Khan era stato accusato di fare propaganda jihadista anche dal sottosegretario leghista Alessandro Morelli, che lo scorso giugno aveva diffuso un virgolettato di un presunto discorso dell’imam: «Dobbiamo ucciderli tutti, anche i più piccoli e le donne incinte». Quelle frasi erano un’accusa nei confronti di Israele, motivo per cui Khan ha presentato una denuncia per diffamazione contro Morelli. Salvini commentò la notizia della denuncia così: «Anziché vergognarsi denuncia il leghista Alessandro Morelli: l’imam Zulfiqar Khan merita soltanto una richiesta di espulsione immediata dal nostro paese».

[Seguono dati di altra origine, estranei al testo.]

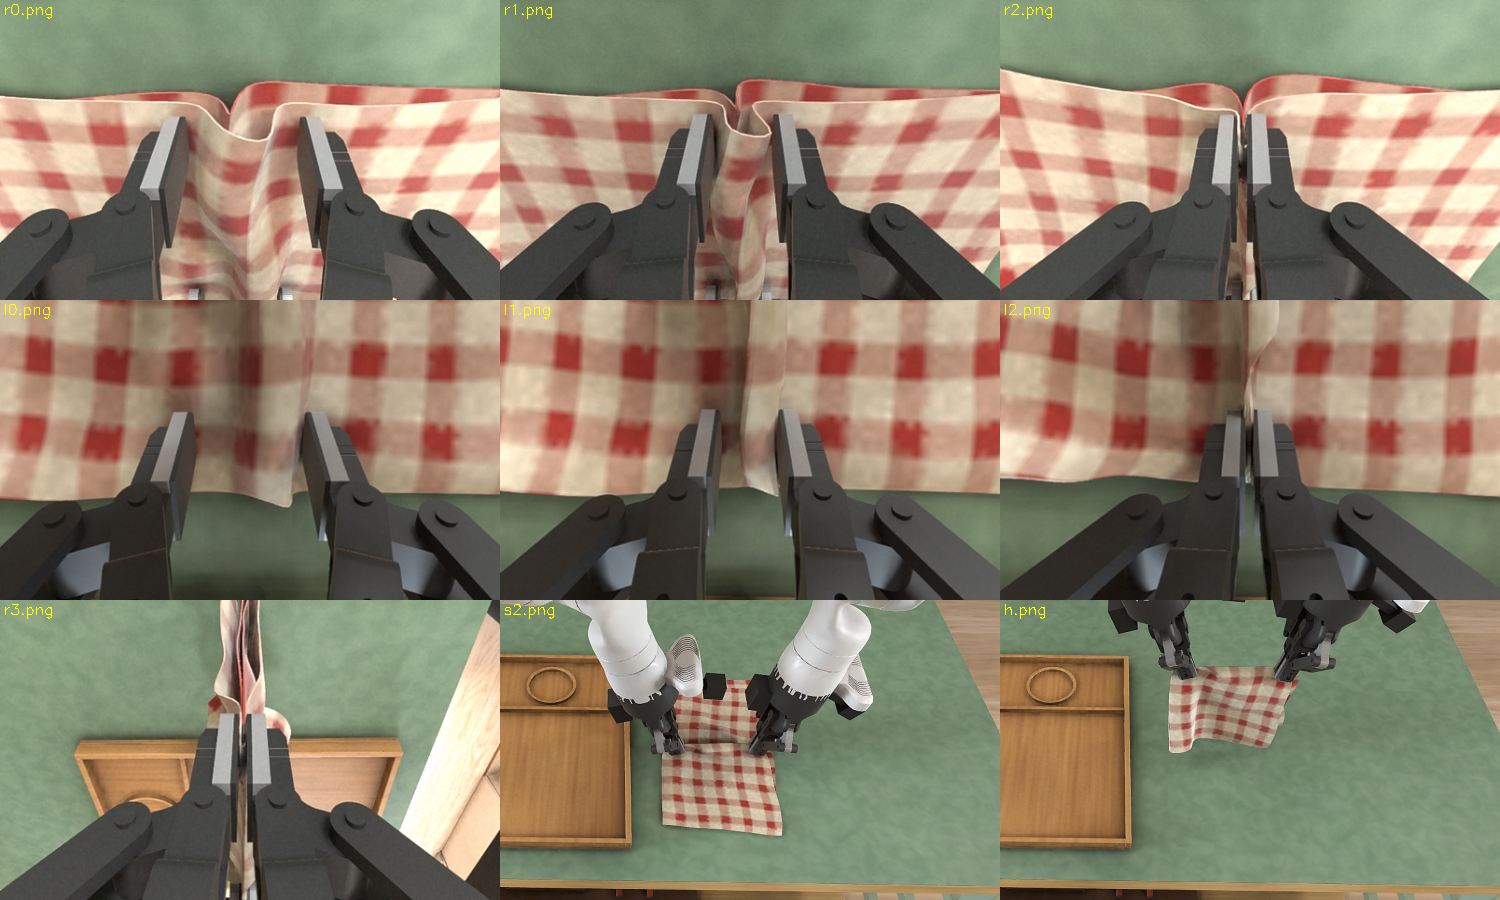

«Viene da pensare maliziosamente che quel tweet sia stato esaudito col provvedimento di espulsione», ha detto Francesco Murru, avvocato di Khan. «Pare una ritorsione ai danni di Khan, reo di essersi rivolto alla magistratura penale per ottenere giustizia». Secondo l’avvocato, che ha già dichiarato l’intenzione di presentare un ricorso al tribunale amministrativo del Lazio contro l’espulsione, le motivazioni espresse dal ministro Piantedosi sono totalmente generiche e prive di prove. Murru ha definito il decreto un «ritorno ad uno stato di polizia e al perseguimento dei reati di opinione: per fortuna viviamo in uno stato di diritto e la magistratura dovrà valutare la fondatezza del provvedimento».

Anche il presidente della comunità islamica di Bologna Yassine Lafram, che in passato ha avuto diverse discussioni con Khan, ha criticato il provvedimento del ministero. «Ho letto il suo decreto di espulsione e mi pare che lì dentro ci siano prevalentemente reati di opinione: Voltaire si rivolterebbe nella tomba», ha detto Lafram. «Io stesso sono stato spesso in disaccordo con lui, ma ho sempre difeso la sua libertà di esprimersi: a patto di non inneggiare alla violenza e all’odio».